受け取らない凛に、東雲は何事もなかったかのようにカップをテーブルに置いた。


あまりに自然で。あまりに日常的で。

逆に、凛の心は恐怖でこわばった。



「――っ!」



堪えきれず凛は部屋を飛び出した。

ドアを開け放った先に広がっていたのは、見覚えのない街だった。



白く濁った霧が視界を覆っている。冷たい風が吹くたび、その霧が波のように揺れ動いた。



その向こうに、ぼんやりと異形の都市が姿を現す。



まず目に入ったのは、巨大な石造りの城壁だ。

視界を遮るほど高く、霧の中で淡い金色に光っている。

刻まれた紋章や碑文が、ちらりと見えては隠れた。



城壁の内側は、さらにおかしかった。

瓦屋根の上を、広告みたいなネオンが走っている。

隣にはガラスと金属のドームがあり、木造の建物の柱にホログラムみたいな紋が揺れている。


さらにその奥には、立ち上るような黒い森が広がっていた。

森の裾を流れる運河は、まるで蛇のように街を縫い、光を反射して虹のように輝いている。

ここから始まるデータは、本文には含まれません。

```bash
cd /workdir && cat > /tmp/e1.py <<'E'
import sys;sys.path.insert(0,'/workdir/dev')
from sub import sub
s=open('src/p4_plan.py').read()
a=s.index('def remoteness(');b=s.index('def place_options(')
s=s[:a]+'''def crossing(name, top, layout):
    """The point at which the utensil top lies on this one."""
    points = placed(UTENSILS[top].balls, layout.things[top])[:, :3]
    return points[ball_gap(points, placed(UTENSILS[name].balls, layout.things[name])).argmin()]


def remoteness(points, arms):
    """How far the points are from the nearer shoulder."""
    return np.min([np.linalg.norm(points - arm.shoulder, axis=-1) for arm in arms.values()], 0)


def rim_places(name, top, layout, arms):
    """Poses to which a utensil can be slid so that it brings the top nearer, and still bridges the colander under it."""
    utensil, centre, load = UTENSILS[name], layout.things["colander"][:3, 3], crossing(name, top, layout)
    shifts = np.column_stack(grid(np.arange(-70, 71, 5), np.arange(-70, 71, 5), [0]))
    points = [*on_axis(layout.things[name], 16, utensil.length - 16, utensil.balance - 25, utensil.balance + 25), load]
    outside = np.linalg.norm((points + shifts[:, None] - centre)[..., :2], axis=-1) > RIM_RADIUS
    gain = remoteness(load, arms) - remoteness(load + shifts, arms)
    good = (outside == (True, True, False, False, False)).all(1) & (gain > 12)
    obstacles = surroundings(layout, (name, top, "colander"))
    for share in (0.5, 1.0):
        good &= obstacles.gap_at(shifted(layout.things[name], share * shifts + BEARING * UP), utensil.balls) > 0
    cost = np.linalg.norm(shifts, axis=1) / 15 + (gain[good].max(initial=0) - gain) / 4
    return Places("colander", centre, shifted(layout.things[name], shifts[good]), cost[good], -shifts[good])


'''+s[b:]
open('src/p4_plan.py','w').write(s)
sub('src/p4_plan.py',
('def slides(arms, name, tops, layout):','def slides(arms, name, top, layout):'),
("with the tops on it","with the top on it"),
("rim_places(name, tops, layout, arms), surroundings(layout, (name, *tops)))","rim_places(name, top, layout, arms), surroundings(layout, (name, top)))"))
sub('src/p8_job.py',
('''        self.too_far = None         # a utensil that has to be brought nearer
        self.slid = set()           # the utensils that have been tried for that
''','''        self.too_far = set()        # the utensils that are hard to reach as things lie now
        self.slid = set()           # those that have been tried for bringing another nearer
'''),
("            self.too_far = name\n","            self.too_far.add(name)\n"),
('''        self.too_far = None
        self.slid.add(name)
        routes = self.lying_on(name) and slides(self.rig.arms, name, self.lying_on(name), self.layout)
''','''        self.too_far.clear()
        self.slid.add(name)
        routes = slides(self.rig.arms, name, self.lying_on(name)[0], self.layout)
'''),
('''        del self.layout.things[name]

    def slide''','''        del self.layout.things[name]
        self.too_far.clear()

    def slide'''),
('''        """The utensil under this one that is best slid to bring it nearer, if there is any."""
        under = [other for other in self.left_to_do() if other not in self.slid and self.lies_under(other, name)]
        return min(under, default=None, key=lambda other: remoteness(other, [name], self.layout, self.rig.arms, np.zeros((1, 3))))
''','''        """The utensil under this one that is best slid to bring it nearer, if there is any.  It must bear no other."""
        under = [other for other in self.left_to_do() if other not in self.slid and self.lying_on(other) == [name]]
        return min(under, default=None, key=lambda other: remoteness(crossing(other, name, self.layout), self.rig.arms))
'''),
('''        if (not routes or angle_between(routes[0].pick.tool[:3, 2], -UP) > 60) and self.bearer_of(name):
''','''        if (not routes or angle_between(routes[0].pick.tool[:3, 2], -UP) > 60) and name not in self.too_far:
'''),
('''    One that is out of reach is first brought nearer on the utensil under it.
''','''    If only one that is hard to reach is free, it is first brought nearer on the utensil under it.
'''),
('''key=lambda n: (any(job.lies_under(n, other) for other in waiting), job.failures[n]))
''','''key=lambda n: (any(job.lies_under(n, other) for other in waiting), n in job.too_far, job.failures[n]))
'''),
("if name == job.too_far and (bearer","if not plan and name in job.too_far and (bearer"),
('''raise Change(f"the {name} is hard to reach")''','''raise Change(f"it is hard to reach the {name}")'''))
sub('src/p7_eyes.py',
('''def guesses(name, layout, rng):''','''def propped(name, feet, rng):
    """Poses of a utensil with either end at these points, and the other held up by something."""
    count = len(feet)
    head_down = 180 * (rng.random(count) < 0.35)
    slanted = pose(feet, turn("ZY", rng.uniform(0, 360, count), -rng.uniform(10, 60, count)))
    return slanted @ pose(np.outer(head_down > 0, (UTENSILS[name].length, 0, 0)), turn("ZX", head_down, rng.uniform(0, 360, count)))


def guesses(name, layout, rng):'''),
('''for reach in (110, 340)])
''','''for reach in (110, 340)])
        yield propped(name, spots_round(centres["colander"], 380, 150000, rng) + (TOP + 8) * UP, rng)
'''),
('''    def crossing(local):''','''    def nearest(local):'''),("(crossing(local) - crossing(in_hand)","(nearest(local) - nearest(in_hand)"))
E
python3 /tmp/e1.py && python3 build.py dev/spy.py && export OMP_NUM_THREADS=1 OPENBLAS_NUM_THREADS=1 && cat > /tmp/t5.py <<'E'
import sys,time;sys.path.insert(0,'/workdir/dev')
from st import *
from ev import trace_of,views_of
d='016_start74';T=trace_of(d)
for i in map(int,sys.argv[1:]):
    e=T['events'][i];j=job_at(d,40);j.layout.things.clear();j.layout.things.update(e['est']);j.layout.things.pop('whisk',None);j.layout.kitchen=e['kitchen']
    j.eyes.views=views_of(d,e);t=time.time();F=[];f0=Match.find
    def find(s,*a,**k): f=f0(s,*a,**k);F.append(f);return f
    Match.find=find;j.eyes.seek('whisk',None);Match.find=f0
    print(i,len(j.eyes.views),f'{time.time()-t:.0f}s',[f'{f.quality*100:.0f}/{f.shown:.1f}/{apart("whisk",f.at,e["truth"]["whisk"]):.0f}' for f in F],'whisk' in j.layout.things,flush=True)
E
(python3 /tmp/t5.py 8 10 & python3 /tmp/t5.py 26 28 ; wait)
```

様式が揃っていない。時代も、国も、全部がごちゃまぜだ。



空を見上げると、霧を裂くように巨大な光の輪が浮かんでいる。

人工物にも天体にも見える、その輪のさらに外側に、月が二つ重なっていた。



赤い月と、青い月。

――一つは血を溶かしたように薄く赤く、一つは死にかけた蛍のように青い。



霧の奥で、その美しい景色はまだ続いているようだった。



目に映るすべてが、凛の知る現実の景色とかけ離れている。

凛の見慣れたビルの群れではない。高い建物はあるが、見慣れた造りでもない。



「……どこ、ここ。日本じゃ……ない?」


「にほん?」


 

背後から、東雲の落ち着いた声が聞こえてくる。



「確かに、表の任務で一度行きましたけど、もう戻ってきて一週間になりますよ。

 まさか、その時から記憶が飛んでいるんですか?」



その言葉に、凛の思考はさらに渦を巻いた。

彼は日本という言葉も、場所も知っている。だが――ここは日本ではないという凛の呟きに、まるで当然のことのように応じた。



ここはどこなのか。なぜ自分はここにいるのか。

ふと、頭の奥で何かが軋んだ。脳の片隅に沈んでいた知識が、ゆっくりと水面へと浮かび上がってくる。



もう一つの世界。【裏側の世界(ファル・カタル)】。

二つの月がある世界。魔法の世界。ここはその、第二中心街。「自分の家」。



自分はそれを、知っている。確かに知っていた。

けれども――それを「知った記憶」が、どこにも見当たらない。



心の奥が凍りついたようだった。

知らないはずの記憶。持っているはずのない知識が留まることをしらずに浮かんでくる。




「とりあえず、ほら。コーヒー、飲んでくださいよ」




東雲は凛の隣に立つと、わざわざ持ってきたのか、湯気の立つコーヒーを差し出した。



幻覚を見ているのだろうか。夢と現の狭間にあるような感覚が、凛の足元を崩していく。

もしかしたら今このカップを受け取ったら、中身が零れるのではないか――。



凛は指先を震わせながら、そっとカップを受け取った。

カップは割れなかった。普通のカップだ。熱さも、重さも、ちゃんとある。



「このカップ――」

 

「ン、ああ、すみません落としてしまって。でも、もう元通りですよ」



青年は何でもないように言った。


 

「そ、そうみたいね。あ、ありがとう」



東雲の表情が一瞬だけ固まった。まるで目の前にいる幽霊の存在を改めて認識したかのような表情で。



「い、いえ……。どういたしまして……」



微妙な空気が流れていた。

訝しげな視線から逃げるために、凛は両手で持ったカップを口に運ぶ。

近づけたコーヒーの茶色の水面には、ぼんやりと別の顔が映っている。



悪い夢を見ている気分なのに、カップは熱を持っている。

コーヒーに舌がヒリヒリと痛んだ。夢ではない証拠を、はっきりと突き付けられている。

戸惑いから抜け出せない凛を置いてけぼりに、東雲が口を開いた。